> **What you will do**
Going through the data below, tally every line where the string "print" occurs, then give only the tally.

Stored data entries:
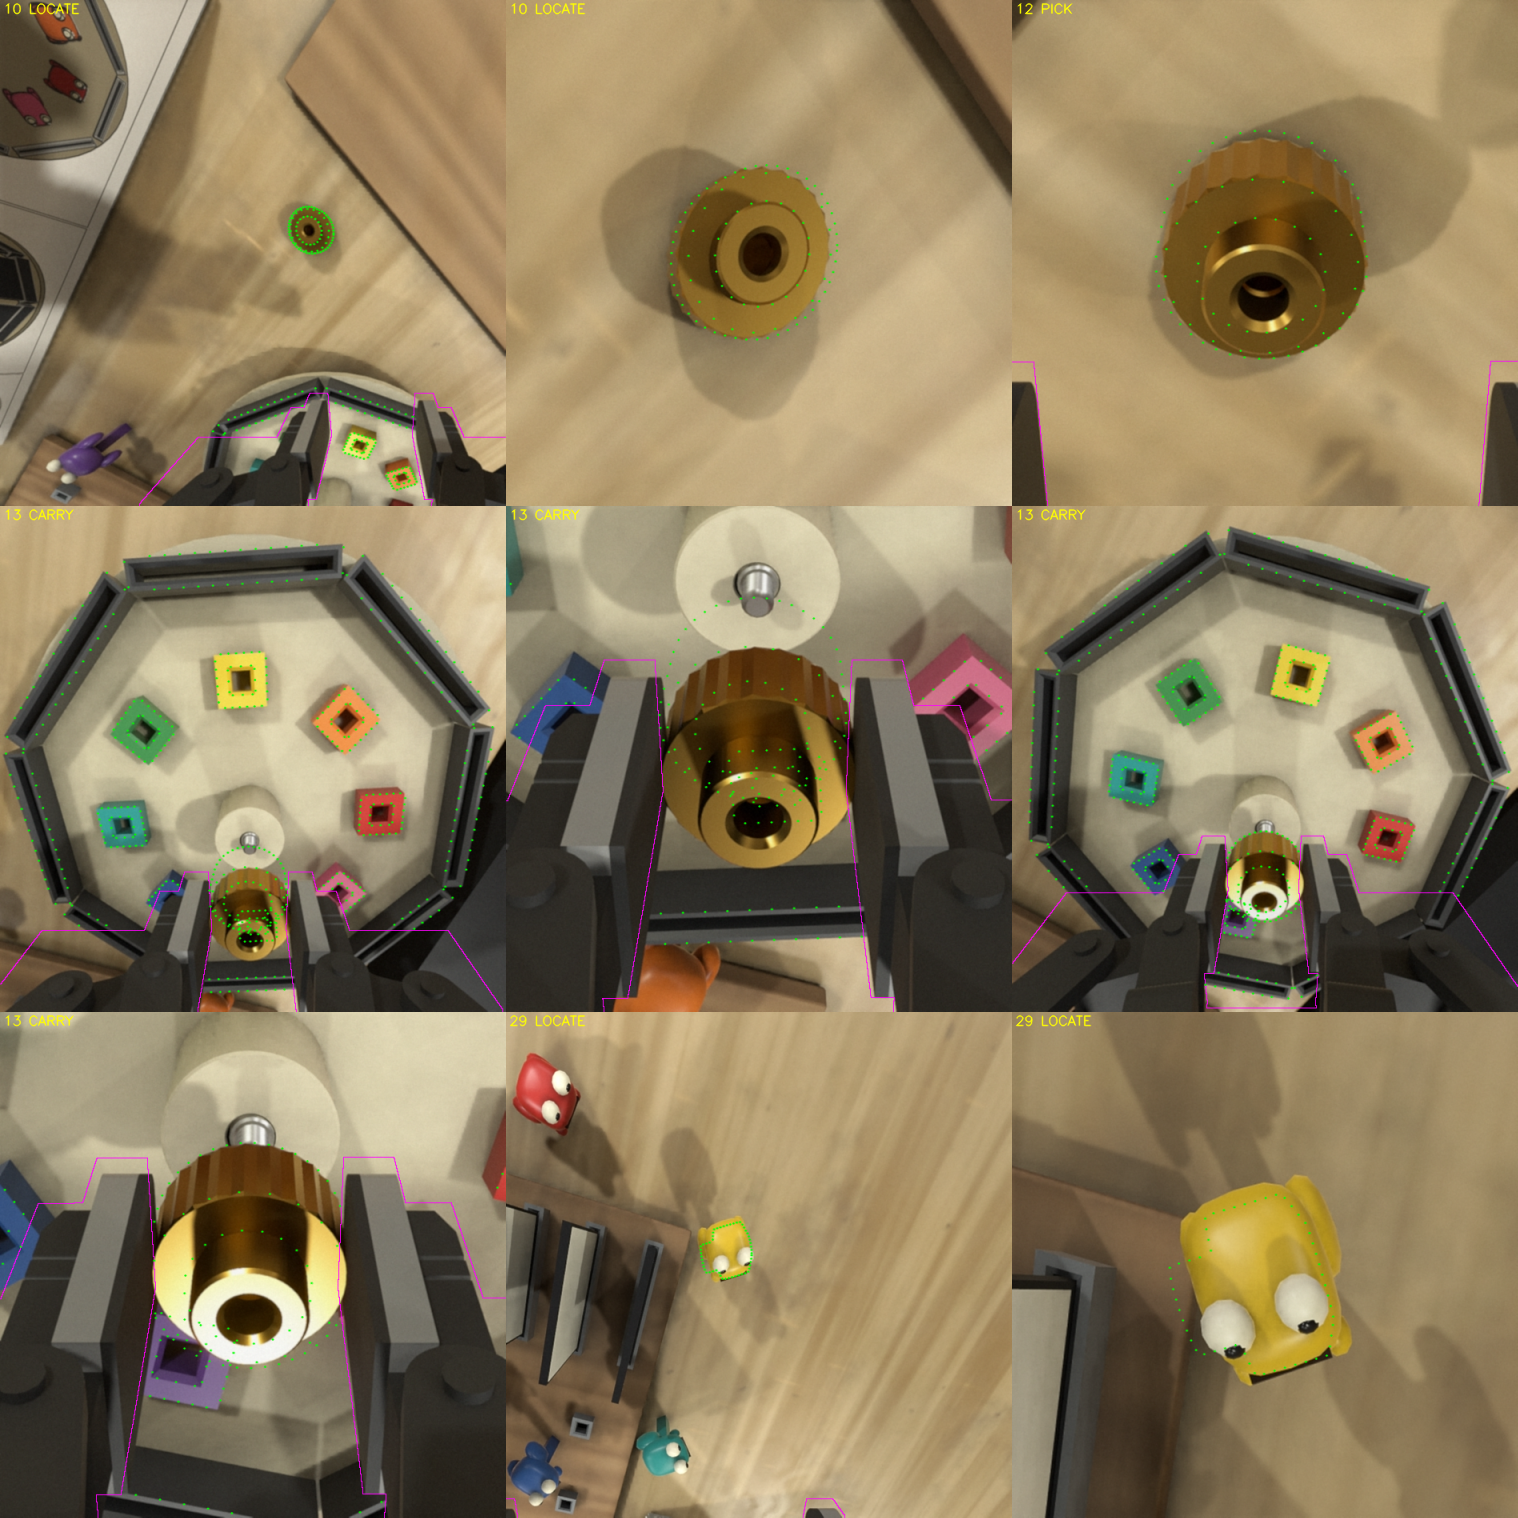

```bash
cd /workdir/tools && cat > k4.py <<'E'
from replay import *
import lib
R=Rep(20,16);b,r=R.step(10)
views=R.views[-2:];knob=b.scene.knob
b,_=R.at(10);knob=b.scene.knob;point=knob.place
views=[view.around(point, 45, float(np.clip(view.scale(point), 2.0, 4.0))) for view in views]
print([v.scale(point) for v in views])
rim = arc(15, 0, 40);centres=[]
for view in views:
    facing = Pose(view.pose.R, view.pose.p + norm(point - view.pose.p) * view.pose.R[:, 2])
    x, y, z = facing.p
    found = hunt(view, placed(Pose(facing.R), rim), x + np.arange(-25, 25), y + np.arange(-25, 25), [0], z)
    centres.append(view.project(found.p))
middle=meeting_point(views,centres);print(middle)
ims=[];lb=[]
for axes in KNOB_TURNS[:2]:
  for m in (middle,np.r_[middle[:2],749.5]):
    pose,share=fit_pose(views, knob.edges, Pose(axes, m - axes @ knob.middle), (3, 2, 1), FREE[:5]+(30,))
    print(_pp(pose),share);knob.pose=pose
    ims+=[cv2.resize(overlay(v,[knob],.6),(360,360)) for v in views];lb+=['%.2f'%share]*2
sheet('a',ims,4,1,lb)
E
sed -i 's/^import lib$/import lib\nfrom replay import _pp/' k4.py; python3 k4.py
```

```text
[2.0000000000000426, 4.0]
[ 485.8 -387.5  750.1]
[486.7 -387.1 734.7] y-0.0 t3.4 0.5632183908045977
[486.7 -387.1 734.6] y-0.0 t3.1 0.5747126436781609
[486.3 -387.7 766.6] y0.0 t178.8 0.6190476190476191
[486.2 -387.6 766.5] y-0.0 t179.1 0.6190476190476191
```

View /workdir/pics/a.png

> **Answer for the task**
3